Deus protege os irresponsáveis
Talvez aquela frase, escrita num pedacinho de papel junto a um endereço eletrônico por uma pequena senhora simpática e alegre, tenha justificado para mim um sem número de situações potencialmente perigosas das quais saí ilesa. Aquela mulher, de inacreditáveis 75 anos, acabara de me explicar também porque ninguém acreditava de imediato em minha idade real. “A irresponsabilidade faz isso também, nos torna joviais”, ela disse, ante minha total incredulidade à declaração de sua idade já avançada. Para mim, ela era um pouco mais que uma mulher madura como eu. Será que, de fato, ela havia dado contornos de realidade à pergunta que eu acabara de ouvir de outra pessoa – “Vocês são irmãs?” , referindo-se a mim e à minha filha -, pergunta essa que interpretei como um lisonjeiro, porém exagerado, elogio?
O fato é que pensei muito sobre a frase escrita com uma caligrafia professoral no pequeno bilhete que guardei em minha bolsa, motivada por outra bolsa, a dela própria: havia deixado-a, aberta, esquecida num banco atrás de si, a alguns passos de distância. Foi alertada com preocupação sobre o fato, e num movimento jovial, porém sem pressa, agarrou-a e proferiu a frase que, mais tarde, anotou junto a seu endereço para que delas – pessoa e frase - eu não me esquecesse.

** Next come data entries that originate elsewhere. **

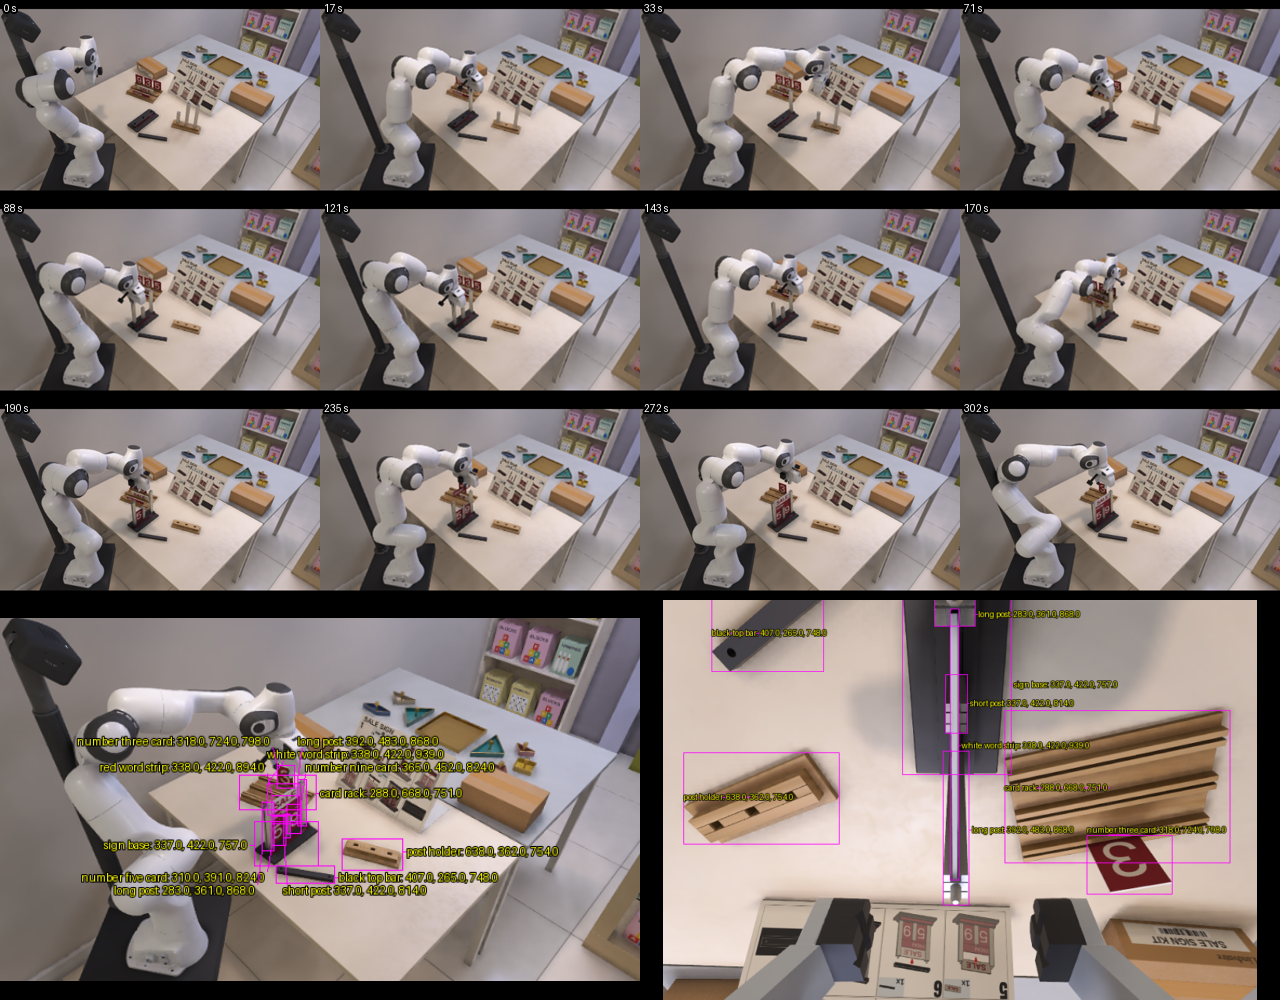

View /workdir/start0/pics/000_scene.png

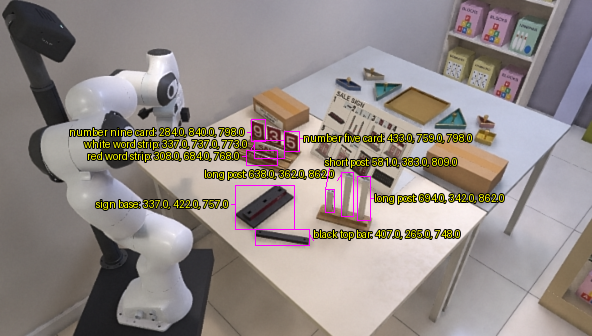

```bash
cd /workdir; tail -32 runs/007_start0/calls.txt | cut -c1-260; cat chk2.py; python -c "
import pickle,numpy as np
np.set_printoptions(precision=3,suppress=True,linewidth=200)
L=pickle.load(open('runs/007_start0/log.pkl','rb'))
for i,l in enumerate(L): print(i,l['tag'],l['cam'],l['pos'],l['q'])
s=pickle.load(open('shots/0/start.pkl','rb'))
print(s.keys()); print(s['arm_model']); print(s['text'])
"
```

E como poderia? Num repente foi-me explicada a genérica “sorte” que sempre me fôra atribuída. Lembrei-me de imediato das inúmeras vezes em que recuperei carteira, chave, cartão de crédito, agendas e outros objetos pessoais deixados nos locais mais impróprios e lá continuando intactos à espera de que eu fosse buscá-los. Ou então caridosamente guardados e devolvidos. Listei em minhas memórias as tantas vezes que, em tendo desperdiçado tempo de trabalho em outras atividades mais interessantes, não consegui cumprir prazos, e inesperadamente tinha as reuniões para entrega de trabalho postergadas pelos próprios clientes. Enumerei mentalmente as vezes que, moradora da imensa e violenta metrópole, passeava de carro, vidros abertos, embasbacada com um ou outro detalhe urbano interessante, expondo-me à ação de ladrões, sequestradores e quetais, e constatei que nunca havia sido abordada. Sorte ou efetiva proteção divina? Três toques na madeira, por via das dúvidas.
Mas essa irresponsabilidade “light” não tem relação com a prepotência. Não é que nós, os pequenos irresponsáveis, não acreditemos que os perigos existam, ou nos coloquemos acima do bem e do mal, certos de que nada irá nos acontecer. É nossa fé inabalável que comove os deuses, fazendo-os compadecer-se sinceramente daqueles seres ingênuos que nada sabem das maldades do mundo, ao menos nesses instantes fugidios em que se desligam da realidade. Assim, estendem seus braços (auras, asas, energias, mantos, mãos) sobre nós, jurando que é a última vez. Porém nunca o é, pois essa atitude paternalista dos nossos protetores não nos ensina de fato. Justamente porque, diferentemente dos arrogantes e prepotentes irresponsáveis “hardcore”, não dirigimos embriagados, não fazemos sexo sem proteção, não andamos armados, não compramos brigas inúteis, não deixamos de dialogar à exaustão com nossos filhos. Enfim, não fazemos roleta russa com nossas vidas: apenas nos esquecemos momentaneamente, em nosso poético devaneio, da vida real - e assim arriscamos coisas banais, como chaves e carteiras.
Deus protege os irresponsáveis. Essa tese instantânea e perigosa da pequena senhora, gravada a caneta num pedacinho de papel, seria facilmente refutável por inúmeros argumentos contrários. Mas para mim e minha fé, bastam. Evidentemente, com restrições: deve ser compreendida como uma explicação para bem sucedidas vivências anteriores, e nunca como mote para futuras atitudes. Afinal, podemos ser irresponsáveis, mas não somos loucos.